Like the previous annuals, the 2018 risk assessment has some interesting takes on the risks in the region…starting with Hong Kong.Under the heading “A Tighter Grip” SVA writes, “Hong Kong’s autonomy under “one country, two systems” will erode further in 2018, but any appetite for protest has diminished, meaning that risks for business should prove only moderate.” But the report cautions, “One point of friction will be by-elections on 11 March 2018; another will be custodial sentences handed to Occupy Central protesters; and the Legislative Council’s logjam will continue.”
The SVA forecasts Hong Kong’s “GDP may rise by 3.7% in 2018, up from estimates of 3%...” adding, “The city should benefit from Chinese companies listing in Hong Kong, and from the One Belt, One Road initiative.”

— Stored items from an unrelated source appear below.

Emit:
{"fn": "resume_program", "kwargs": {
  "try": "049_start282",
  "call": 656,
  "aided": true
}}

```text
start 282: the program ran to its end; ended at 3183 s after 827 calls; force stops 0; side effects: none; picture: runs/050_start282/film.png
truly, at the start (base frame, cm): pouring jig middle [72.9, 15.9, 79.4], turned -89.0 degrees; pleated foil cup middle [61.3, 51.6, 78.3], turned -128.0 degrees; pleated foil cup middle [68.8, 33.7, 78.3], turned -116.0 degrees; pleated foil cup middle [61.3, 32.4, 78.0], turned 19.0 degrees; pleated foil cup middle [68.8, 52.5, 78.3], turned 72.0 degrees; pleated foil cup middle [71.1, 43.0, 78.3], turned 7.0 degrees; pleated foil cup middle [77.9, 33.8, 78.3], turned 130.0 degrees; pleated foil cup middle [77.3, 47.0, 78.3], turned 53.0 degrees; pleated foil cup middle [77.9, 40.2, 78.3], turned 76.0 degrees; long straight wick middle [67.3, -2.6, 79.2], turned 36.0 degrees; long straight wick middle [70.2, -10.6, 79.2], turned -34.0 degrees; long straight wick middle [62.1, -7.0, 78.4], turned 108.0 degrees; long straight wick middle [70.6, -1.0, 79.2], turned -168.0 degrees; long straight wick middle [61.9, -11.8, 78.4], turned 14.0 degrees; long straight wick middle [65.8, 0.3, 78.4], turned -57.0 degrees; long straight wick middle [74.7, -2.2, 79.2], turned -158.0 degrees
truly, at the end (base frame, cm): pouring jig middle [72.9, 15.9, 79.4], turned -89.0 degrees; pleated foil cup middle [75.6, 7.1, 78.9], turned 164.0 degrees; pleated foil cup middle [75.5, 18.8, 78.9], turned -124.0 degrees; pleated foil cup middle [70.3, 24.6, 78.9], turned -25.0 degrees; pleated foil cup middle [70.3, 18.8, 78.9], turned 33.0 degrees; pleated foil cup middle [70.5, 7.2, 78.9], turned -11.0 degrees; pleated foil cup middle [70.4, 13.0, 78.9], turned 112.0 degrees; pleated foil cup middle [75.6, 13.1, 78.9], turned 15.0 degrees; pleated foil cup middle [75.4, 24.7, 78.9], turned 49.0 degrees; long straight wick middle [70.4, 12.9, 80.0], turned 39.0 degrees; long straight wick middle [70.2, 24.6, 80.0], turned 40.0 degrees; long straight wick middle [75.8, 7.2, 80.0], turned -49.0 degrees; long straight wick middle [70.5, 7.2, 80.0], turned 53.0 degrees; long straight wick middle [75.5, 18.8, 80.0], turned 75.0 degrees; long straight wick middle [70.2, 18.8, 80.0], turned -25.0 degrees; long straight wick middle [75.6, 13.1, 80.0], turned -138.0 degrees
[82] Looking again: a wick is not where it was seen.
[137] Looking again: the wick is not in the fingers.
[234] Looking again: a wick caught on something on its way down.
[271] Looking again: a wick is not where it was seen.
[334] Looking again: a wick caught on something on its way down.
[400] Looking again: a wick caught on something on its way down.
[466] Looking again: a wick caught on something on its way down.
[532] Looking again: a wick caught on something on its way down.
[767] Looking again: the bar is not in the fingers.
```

The section on Taiwan is also interesting as President Tsai lng-wen plots a new direction for her country. SVA finds the “political challenge least troubling” correctly noting that the “Democratic Progressive Party (“DPP”) have yet to depart far from the policies of the preceding Kuomintang (“KMT”) government.” According to the SVA report, “Tsai’s main political test will be to maintain a “softly, softly” approach towards China. In that context, Tsai appointed William Lai, the outspoken former Mayor of Tainan, as Premier - in an effort to bolster pro-independence support ahead of local polls, and so pre-empt critics.”
China is the pivotal nation in SVA’s regional risk assessment. SVA notes, “A taut political climate and economic nationalism will continue in the People’s Republic of China (“PRC”) in 2018. These risks are predictable, though; more worrying is the international environment.”
The “international environment,” starts with the Korean peninsula: “The Korean peninsula presents the prospect of conflict between the US and North Korea, which could draw in China. Beijing is working hard to lessen tensions, but much rests on people over whom China has little sway. Worse, regional tensions may distract from the One Belt, One Road initiative, notwithstanding a decline in US regional influence of late, so forestalling a prospective boon.”
Although there are some issues, such as the Korean peninsula, that are of global scale and could undermine global prosperity, for the most part SVA’s 2018 report is relatively optimistic. For more information on the report go to www.stevevickersassociates.com.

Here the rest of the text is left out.